Here's how a design thinking framework can help you develop a dynamic curriculum and LMS experience that accounts for distinct user preferences of millennial and Gen Z workers.

Step 1: Meet employees where they're at

Design thinking puts users at the center of solutions. Both iterative and heavy on experimentation, it starts by understanding their wants, needs and objectives. Millennials and Gen Zers like opportunities to update their skills as technology accelerates the pace of change in their careers. They also appreciate flexibility and independence in their professional education.

Knowing these preferences, you'll need to ensure training is continually updated with fresh content and delivered in a format relevant to their digital lives. Courses must provide a seamless, mobile LMS experience across multiple platforms, and be heavily personalized and engaging. According to Wired, millennials like sleek interactive learning applications. Gen Z values immersive experiences that function as a "one-stop shop" for all their needs, Visual Contenting reported. Both generations, used to hunting down information and "how-to" videos on Google and YouTube, also have a desire to actively guide their careers. According to LinkedIn, 43% of Gen Zers prefer a "fully self-directed and independent approach to learning."

Step 2: Define what needs improvement

After you've gathered information on what younger learners want and conducted more research into the industry-specific courses that would most benefit them, home in on where your curriculum and LMS experience needs improvements. Outline the most significant problem you need to solve in one user-centric statement, such as "Millennials and Gen Z need modules that will engage them in the flow of work."

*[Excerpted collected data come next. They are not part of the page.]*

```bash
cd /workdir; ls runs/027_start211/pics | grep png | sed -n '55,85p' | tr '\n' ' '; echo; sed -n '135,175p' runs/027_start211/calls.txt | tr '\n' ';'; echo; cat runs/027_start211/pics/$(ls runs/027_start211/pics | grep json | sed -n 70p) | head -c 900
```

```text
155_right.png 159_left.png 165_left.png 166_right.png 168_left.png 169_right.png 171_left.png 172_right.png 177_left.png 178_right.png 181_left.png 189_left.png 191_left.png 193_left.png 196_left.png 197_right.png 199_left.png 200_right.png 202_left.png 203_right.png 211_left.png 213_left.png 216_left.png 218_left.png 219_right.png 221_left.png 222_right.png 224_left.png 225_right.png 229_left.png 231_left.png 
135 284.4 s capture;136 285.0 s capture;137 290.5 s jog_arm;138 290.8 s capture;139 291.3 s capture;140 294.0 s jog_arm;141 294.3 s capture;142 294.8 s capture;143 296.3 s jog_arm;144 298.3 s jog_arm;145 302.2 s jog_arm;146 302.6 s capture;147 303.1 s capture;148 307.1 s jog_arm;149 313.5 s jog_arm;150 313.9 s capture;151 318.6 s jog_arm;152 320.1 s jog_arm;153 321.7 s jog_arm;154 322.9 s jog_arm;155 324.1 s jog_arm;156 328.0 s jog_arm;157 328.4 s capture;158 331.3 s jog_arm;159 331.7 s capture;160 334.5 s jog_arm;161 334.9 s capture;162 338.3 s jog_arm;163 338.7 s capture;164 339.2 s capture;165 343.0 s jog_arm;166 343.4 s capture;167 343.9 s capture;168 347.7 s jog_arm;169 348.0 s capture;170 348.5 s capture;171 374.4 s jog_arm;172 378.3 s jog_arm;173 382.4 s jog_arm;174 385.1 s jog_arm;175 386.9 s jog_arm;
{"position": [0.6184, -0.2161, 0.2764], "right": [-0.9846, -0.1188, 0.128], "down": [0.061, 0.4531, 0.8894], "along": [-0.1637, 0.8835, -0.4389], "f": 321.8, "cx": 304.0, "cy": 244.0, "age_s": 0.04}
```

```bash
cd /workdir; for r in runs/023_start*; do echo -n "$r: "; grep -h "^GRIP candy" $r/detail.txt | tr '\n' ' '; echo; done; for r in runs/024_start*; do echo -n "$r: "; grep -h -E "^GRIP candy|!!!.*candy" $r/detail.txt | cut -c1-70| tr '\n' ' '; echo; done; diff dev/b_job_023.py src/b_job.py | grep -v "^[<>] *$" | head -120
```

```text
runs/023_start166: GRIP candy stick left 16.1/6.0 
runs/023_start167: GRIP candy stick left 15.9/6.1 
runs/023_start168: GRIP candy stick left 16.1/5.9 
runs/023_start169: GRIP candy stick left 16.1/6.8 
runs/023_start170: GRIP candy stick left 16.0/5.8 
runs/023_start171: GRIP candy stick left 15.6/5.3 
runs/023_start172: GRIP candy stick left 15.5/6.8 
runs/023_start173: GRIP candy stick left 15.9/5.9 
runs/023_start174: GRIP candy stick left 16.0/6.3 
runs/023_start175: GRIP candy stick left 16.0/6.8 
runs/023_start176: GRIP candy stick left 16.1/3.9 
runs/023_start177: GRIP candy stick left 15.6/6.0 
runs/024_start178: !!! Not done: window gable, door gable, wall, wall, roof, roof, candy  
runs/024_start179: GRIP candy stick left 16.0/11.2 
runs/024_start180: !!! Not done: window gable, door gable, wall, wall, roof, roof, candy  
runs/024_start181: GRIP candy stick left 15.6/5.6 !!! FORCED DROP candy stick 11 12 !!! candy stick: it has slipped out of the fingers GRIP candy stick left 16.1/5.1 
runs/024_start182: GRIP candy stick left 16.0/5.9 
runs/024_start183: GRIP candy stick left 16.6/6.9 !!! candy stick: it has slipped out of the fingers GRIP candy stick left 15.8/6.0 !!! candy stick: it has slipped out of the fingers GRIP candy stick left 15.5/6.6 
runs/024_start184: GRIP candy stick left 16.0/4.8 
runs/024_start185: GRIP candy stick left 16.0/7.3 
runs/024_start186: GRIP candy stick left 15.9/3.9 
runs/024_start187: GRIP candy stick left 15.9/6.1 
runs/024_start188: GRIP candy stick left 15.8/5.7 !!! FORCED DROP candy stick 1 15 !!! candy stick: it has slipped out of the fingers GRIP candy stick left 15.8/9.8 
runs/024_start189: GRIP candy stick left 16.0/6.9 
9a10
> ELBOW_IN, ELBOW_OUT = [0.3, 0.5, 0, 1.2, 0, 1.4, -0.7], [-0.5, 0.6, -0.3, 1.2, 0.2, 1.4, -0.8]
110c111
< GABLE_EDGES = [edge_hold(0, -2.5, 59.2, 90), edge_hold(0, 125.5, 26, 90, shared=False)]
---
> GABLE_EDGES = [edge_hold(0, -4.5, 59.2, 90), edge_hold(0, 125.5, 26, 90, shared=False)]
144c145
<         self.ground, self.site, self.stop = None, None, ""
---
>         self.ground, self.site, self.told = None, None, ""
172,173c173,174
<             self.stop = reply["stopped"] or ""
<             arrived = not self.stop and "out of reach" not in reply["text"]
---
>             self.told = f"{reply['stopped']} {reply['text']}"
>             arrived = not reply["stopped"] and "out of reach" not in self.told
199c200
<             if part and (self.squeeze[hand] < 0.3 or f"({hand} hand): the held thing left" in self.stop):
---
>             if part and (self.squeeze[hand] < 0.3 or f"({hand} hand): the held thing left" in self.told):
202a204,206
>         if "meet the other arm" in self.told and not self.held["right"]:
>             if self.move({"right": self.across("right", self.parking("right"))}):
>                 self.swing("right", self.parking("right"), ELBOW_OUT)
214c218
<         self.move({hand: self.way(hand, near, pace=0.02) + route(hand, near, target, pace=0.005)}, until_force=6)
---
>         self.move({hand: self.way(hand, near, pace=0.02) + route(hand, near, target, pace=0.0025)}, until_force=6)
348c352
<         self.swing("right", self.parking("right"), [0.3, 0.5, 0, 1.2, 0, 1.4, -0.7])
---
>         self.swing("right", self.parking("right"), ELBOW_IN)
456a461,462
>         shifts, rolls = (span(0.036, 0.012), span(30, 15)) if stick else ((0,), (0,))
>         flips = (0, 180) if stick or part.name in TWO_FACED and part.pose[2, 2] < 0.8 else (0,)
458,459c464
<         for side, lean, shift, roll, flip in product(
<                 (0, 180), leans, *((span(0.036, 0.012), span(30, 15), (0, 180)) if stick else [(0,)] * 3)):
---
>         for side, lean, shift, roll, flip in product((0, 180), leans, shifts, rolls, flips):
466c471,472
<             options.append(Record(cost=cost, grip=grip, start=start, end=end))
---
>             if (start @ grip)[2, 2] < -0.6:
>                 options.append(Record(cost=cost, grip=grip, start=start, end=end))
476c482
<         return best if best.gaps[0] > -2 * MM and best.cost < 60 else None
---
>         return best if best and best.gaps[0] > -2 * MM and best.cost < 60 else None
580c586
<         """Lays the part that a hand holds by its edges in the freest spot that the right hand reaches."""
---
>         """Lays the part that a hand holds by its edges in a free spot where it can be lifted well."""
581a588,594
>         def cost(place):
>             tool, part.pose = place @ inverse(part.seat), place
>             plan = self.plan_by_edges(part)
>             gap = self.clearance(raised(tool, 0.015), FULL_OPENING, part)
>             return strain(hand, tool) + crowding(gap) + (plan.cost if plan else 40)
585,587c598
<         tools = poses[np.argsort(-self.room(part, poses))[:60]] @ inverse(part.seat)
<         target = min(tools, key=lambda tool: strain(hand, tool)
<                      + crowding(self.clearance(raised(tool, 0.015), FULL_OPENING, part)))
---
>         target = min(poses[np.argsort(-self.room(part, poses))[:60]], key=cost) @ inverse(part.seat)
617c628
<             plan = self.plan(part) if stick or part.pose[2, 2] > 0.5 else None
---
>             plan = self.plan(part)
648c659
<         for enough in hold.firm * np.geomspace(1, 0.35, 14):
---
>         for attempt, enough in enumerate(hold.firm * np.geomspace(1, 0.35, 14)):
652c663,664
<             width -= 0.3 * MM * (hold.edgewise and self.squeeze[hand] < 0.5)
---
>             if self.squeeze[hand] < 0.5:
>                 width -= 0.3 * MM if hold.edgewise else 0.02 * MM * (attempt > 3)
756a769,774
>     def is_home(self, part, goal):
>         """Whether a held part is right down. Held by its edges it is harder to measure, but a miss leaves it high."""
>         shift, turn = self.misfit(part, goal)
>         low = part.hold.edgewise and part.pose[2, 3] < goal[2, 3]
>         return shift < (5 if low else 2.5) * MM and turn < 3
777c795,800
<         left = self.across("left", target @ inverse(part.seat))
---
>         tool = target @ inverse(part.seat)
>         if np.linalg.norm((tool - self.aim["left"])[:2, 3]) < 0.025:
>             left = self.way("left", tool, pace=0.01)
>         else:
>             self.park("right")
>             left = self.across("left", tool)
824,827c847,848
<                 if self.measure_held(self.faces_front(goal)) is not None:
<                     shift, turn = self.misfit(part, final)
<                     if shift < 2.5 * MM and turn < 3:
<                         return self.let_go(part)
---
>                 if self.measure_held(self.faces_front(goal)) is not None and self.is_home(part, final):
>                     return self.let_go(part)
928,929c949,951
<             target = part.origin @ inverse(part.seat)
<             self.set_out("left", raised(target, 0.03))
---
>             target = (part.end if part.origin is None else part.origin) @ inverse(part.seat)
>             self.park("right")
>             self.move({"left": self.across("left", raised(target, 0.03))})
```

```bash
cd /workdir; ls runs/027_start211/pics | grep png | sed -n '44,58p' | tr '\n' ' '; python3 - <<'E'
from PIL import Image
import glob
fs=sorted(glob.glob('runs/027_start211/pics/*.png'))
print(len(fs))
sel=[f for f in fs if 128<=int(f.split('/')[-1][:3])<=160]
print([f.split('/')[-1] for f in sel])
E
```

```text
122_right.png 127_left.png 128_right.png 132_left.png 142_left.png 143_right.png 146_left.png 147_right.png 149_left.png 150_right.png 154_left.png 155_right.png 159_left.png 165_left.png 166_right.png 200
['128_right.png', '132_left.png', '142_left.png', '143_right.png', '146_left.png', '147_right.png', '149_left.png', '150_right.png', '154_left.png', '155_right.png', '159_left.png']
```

Provide this objective and the supporting information you've gathered to the designers in your team, who can use it to begin assessing the new functionality and features they will eventually need to create to solve the problem.

Step 3: Ideate to uncover unique solutions

Once you and your designers have zeroed in on where upgrades are needed, gather them and internal stakeholders to generate creative ideas for implementation. Millennials and Gen Zers are innovators and social collaborators. The education you serve must be challenging and feature unique content, visuals and microlearning modules that they can watch on the go.

At this stage, consider all ideas that can enhance the entire LMS experience. Think about how you can better structure and deliver courses in more engaging ways. Look at whether your interface is user-friendly and how you can gather honest feedback about your employees' learning experience. Your team can begin with a simple brainstorm or mindmap, or even storyboard the millennial and Gen Z learner's journey. Ensure that when everyone gathers to share ideas, they are prompted to participate with guidance and inspiration, and that the environment in which they're ideating is open and judgment-free.

Step 4: Create a prototype of the new curriculum

Adapting your LMS to the needs of a broad swath of workers will take trial and error. The fourth step of the design thinking process is a sandbox of sorts, to experiment and turn ideas into a curriculum that can be beta tested before a full launch.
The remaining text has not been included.